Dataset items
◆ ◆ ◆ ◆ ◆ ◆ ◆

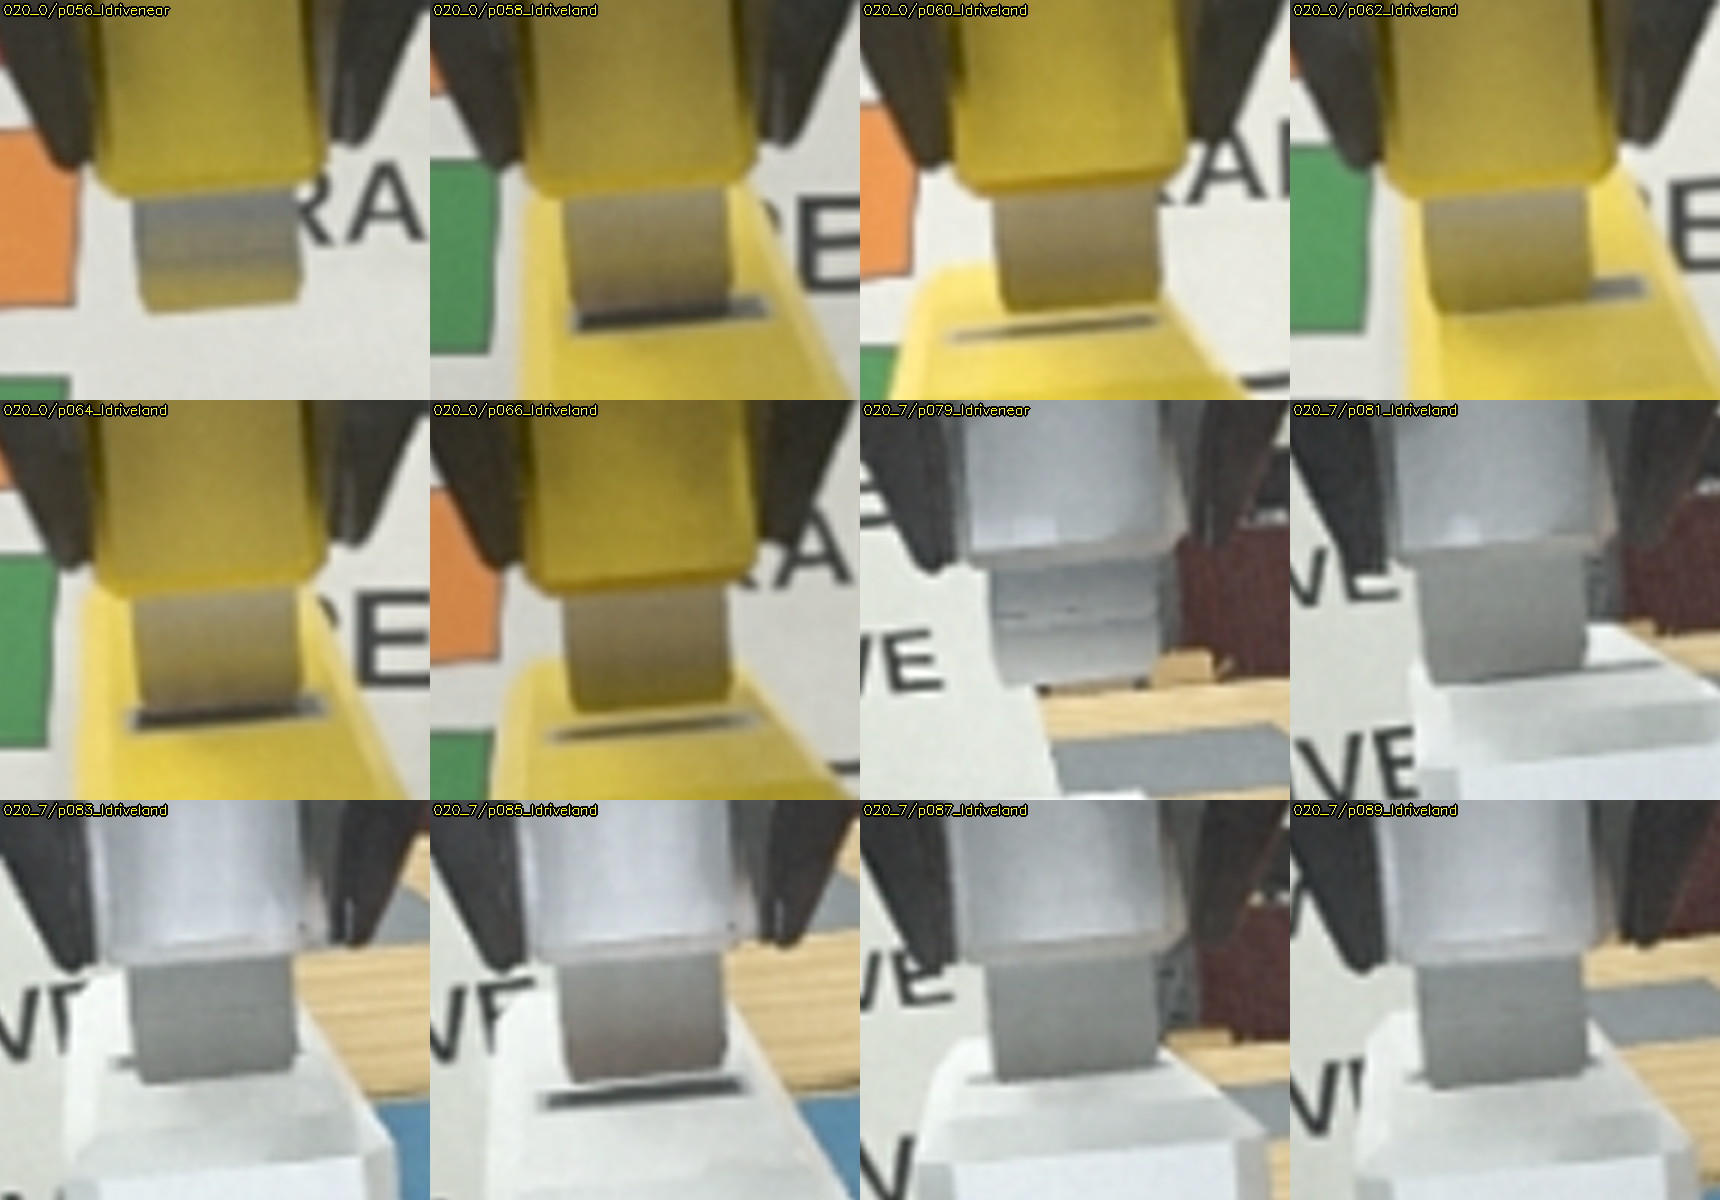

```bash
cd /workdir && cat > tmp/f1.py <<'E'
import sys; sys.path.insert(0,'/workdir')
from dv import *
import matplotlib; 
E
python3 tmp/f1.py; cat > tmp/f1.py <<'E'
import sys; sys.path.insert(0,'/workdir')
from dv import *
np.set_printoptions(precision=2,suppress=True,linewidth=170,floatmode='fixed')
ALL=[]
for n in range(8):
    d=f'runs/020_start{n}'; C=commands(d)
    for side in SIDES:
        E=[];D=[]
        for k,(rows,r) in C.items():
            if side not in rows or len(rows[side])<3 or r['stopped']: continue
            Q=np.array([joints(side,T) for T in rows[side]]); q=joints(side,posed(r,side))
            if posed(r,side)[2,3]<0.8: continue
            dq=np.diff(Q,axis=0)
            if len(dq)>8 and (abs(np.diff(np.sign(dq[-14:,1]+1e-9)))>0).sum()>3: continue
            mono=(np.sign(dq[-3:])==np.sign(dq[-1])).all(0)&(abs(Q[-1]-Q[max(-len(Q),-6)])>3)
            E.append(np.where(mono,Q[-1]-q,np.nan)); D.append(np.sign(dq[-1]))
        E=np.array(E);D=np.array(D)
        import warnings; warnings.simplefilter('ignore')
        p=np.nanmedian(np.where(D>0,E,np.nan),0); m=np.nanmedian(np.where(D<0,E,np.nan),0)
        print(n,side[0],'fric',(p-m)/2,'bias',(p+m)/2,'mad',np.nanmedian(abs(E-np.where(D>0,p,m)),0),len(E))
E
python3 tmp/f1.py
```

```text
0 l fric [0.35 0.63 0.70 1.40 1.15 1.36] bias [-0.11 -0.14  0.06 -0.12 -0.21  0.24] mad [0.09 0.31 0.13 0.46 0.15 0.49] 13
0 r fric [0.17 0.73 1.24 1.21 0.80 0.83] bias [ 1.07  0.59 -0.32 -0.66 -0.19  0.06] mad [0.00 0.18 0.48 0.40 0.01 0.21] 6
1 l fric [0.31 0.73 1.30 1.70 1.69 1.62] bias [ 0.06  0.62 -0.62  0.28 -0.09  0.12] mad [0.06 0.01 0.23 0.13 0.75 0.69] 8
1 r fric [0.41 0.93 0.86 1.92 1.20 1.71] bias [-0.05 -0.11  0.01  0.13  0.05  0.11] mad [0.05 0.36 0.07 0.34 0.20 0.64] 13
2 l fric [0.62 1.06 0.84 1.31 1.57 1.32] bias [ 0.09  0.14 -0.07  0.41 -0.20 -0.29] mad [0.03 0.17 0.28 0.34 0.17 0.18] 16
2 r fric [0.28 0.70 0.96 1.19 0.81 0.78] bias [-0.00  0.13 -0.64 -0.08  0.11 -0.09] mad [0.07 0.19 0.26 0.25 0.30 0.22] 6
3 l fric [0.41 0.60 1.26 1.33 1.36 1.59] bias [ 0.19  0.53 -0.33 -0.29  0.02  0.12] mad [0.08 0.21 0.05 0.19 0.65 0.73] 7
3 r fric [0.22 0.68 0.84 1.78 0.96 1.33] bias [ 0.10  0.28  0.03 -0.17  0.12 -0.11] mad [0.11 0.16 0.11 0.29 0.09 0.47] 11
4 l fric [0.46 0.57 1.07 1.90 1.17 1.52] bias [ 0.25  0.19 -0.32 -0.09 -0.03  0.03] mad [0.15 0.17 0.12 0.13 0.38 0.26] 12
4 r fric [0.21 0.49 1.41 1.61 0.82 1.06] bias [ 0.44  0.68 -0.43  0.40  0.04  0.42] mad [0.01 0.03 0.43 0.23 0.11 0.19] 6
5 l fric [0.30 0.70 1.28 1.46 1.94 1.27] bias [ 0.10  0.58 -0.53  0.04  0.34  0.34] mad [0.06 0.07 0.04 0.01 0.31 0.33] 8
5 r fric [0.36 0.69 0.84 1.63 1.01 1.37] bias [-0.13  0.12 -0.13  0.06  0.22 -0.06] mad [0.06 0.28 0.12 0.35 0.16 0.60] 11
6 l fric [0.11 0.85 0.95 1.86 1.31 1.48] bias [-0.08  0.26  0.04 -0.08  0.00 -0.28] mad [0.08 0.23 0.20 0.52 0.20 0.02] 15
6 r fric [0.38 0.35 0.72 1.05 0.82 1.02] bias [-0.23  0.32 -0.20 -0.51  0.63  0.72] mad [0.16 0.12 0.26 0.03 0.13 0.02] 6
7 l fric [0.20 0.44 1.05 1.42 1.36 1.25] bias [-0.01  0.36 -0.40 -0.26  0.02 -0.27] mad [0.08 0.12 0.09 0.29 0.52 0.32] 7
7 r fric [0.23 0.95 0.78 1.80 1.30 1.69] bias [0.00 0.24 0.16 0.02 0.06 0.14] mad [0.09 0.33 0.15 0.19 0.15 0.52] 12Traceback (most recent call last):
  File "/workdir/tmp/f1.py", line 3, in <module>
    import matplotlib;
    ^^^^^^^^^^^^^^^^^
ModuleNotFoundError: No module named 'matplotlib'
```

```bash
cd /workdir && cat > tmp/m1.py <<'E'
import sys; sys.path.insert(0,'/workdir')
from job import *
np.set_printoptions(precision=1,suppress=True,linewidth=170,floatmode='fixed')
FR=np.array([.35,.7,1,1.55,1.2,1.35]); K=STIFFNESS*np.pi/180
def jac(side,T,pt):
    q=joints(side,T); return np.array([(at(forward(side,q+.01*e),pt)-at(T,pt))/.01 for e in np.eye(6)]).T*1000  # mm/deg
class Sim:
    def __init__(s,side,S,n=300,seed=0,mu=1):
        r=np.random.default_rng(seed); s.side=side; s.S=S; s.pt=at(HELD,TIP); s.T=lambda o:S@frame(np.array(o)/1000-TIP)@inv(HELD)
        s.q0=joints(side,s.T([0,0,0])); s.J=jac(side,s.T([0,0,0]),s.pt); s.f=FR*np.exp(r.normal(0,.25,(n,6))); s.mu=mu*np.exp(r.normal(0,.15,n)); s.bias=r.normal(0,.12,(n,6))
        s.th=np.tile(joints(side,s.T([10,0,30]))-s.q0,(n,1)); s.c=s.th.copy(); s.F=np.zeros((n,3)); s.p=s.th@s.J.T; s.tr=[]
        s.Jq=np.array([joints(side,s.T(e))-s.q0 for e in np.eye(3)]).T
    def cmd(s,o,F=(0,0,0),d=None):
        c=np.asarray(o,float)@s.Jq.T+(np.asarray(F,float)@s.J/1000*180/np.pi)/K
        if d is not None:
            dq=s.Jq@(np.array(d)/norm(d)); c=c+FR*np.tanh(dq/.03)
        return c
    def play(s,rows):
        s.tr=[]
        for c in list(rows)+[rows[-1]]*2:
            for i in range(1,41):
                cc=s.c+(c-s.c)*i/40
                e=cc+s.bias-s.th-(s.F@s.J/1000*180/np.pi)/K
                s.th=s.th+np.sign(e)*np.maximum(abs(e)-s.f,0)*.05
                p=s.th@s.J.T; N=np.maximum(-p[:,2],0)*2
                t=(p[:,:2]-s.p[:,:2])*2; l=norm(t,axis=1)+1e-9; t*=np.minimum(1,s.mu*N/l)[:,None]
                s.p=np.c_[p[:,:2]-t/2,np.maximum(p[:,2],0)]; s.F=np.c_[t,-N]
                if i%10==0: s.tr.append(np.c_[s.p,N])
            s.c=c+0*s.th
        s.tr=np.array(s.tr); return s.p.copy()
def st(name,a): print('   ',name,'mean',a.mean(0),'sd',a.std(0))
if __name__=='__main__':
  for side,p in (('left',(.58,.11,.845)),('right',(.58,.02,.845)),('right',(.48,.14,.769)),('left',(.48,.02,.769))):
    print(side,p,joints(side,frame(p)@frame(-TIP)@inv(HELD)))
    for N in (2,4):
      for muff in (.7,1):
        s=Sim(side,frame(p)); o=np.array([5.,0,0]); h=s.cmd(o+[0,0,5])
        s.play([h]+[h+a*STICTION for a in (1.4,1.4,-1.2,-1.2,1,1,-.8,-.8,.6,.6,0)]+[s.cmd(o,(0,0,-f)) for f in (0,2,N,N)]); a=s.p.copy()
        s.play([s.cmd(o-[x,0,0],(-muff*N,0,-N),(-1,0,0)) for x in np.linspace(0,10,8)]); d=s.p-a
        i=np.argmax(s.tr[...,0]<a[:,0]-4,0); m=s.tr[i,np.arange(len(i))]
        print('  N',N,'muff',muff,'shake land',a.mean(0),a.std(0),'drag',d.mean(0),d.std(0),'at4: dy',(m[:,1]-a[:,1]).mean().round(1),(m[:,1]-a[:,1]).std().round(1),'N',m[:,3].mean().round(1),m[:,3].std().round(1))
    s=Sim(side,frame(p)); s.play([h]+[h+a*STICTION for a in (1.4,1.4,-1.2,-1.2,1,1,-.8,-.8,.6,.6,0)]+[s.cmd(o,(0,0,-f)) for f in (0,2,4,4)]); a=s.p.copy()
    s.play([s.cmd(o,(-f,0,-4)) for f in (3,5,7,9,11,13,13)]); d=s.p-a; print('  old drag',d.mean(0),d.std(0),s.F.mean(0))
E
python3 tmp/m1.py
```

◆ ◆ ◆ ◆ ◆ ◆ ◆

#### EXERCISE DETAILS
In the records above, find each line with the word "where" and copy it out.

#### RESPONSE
            E.append(np.where(mono,Q[-1]-q,np.nan)); D.append(np.sign(dq[-1]))
        p=np.nanmedian(np.where(D>0,E,np.nan),0); m=np.nanmedian(np.where(D<0,E,np.nan),0)
        print(n,side[0],'fric',(p-m)/2,'bias',(p+m)/2,'mad',np.nanmedian(abs(E-np.where(D>0,p,m)),0),len(E))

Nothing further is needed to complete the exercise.